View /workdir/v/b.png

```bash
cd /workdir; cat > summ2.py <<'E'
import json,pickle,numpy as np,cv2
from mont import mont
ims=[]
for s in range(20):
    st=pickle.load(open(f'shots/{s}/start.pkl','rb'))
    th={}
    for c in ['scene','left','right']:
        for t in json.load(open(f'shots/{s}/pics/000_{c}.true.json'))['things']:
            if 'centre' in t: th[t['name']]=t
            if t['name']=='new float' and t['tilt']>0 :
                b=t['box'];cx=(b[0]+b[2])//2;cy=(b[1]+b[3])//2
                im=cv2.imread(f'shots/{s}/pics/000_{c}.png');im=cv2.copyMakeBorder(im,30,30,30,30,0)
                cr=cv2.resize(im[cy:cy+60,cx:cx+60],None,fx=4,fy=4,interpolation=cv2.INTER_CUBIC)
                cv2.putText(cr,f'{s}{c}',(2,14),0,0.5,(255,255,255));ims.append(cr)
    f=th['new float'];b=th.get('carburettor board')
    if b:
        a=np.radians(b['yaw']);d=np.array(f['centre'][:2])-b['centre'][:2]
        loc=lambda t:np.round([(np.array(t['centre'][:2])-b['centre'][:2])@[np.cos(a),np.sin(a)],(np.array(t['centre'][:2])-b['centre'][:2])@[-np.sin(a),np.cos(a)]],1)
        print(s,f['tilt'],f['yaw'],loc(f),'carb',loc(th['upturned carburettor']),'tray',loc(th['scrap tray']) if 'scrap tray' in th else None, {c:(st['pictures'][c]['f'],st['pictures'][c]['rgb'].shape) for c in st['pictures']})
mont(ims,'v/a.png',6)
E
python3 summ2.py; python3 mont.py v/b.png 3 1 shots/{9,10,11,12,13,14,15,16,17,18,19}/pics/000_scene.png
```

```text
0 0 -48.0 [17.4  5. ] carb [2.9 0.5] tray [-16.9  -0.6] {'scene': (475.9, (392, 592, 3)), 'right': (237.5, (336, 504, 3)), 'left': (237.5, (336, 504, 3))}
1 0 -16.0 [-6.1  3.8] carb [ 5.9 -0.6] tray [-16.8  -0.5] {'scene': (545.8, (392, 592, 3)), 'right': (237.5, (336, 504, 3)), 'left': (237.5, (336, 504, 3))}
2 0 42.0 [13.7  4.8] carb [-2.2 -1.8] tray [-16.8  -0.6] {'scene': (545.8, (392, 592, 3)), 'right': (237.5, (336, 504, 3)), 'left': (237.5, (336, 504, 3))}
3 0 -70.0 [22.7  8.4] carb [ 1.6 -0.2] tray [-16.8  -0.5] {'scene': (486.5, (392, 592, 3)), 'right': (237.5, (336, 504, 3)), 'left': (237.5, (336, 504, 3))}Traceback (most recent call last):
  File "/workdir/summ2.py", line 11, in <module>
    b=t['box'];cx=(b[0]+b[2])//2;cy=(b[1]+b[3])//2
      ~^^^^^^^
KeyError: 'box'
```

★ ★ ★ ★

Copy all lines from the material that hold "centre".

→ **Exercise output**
            if 'centre' in t: th[t['name']]=t
        a=np.radians(b['yaw']);d=np.array(f['centre'][:2])-b['centre'][:2]
        loc=lambda t:np.round([(np.array(t['centre'][:2])-b['centre'][:2])@[np.cos(a),np.sin(a)],(np.array(t['centre'][:2])-b['centre'][:2])@[-np.sin(a),np.cos(a)]],1)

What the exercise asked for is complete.